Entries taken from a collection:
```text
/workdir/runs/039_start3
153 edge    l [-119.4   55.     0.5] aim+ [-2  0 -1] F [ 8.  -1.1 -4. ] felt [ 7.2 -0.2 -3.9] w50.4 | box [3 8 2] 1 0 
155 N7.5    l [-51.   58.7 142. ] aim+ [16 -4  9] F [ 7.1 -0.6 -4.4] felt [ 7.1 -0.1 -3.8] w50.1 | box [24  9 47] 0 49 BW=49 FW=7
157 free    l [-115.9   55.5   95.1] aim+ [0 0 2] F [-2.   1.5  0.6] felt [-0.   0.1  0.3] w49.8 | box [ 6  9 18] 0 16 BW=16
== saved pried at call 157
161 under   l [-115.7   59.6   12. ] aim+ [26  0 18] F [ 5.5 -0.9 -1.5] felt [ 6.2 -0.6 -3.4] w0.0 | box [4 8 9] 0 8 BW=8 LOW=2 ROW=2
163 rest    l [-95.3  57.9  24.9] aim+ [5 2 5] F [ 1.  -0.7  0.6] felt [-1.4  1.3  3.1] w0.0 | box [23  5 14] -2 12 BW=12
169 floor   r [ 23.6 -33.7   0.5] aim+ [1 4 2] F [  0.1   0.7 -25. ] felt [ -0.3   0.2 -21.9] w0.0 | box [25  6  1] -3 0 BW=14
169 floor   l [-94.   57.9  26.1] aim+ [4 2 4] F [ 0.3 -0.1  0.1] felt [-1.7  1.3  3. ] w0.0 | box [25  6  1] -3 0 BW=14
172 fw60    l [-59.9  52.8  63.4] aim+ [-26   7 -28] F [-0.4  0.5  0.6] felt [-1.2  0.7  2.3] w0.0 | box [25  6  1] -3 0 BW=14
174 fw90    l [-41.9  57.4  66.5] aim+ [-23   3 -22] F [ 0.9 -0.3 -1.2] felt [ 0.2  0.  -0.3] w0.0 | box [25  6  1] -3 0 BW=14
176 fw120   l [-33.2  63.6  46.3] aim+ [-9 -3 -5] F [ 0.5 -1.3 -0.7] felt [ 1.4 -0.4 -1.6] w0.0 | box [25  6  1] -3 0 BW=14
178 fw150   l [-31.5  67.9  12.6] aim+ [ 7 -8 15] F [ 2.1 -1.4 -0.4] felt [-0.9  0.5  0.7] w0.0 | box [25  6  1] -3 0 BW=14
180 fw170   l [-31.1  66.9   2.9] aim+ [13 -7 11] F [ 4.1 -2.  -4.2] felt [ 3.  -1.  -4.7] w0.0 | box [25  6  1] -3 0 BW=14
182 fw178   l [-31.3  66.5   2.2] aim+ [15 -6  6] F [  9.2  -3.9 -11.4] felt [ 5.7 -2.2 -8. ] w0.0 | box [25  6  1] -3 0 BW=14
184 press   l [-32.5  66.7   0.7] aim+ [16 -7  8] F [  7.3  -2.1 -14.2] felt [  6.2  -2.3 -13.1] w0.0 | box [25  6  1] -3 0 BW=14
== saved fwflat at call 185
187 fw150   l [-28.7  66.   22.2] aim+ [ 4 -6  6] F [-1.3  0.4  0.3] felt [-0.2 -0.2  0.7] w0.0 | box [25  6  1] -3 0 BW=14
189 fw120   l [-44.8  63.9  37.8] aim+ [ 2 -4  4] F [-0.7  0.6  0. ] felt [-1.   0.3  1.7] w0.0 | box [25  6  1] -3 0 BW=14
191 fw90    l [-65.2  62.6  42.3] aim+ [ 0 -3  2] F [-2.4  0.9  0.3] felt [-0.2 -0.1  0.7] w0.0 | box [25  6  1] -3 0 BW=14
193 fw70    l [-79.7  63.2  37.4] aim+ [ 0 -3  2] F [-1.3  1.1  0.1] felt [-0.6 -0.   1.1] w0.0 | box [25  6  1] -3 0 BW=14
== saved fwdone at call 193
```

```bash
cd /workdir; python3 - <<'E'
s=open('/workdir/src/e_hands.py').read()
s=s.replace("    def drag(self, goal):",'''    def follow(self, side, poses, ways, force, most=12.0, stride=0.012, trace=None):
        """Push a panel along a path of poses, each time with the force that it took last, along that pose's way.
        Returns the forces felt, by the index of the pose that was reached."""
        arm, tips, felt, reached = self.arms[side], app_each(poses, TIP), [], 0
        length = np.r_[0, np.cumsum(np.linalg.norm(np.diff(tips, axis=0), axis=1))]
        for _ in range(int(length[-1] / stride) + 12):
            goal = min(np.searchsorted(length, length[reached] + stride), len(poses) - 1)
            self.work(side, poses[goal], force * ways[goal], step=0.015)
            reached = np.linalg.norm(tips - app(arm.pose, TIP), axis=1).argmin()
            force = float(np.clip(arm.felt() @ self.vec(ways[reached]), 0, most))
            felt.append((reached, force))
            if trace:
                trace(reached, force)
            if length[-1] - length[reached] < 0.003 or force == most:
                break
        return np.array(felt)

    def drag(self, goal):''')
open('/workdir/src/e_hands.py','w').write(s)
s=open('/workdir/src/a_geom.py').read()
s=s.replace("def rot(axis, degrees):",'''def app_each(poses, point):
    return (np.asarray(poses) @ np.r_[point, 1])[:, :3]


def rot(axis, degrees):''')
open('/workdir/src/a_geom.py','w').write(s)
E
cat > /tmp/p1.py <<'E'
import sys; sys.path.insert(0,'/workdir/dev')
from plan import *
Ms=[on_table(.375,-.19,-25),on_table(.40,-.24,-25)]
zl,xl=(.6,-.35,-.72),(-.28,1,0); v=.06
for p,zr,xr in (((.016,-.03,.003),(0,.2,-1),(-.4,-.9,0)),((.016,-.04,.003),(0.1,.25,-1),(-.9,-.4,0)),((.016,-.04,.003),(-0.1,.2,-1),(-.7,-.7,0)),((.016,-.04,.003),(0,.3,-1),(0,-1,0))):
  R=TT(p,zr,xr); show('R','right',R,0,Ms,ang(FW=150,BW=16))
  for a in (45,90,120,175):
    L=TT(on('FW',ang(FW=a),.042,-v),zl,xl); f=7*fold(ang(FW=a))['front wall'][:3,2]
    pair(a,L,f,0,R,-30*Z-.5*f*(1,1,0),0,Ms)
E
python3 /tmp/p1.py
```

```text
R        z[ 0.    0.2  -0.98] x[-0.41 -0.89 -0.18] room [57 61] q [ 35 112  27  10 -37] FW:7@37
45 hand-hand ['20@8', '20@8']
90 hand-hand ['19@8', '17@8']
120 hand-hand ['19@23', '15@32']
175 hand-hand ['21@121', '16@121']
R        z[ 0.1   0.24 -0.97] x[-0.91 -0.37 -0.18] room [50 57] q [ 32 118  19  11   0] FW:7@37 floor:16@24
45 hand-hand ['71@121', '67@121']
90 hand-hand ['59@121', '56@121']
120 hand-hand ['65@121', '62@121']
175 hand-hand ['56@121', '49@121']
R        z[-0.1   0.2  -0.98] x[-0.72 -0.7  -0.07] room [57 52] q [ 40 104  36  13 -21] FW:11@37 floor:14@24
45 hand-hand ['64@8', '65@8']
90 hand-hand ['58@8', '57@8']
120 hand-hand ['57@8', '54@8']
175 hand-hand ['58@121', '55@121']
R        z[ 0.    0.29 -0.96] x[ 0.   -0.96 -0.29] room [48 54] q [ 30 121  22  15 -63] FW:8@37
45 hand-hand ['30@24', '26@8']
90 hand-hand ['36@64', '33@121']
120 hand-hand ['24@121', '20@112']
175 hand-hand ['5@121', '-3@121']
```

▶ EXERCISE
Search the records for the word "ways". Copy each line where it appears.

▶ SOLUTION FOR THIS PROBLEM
s=s.replace("    def drag(self, goal):",'''    def follow(self, side, poses, ways, force, most=12.0, stride=0.012, trace=None):
            self.work(side, poses[goal], force * ways[goal], step=0.015)
            force = float(np.clip(arm.felt() @ self.vec(ways[reached]), 0, most))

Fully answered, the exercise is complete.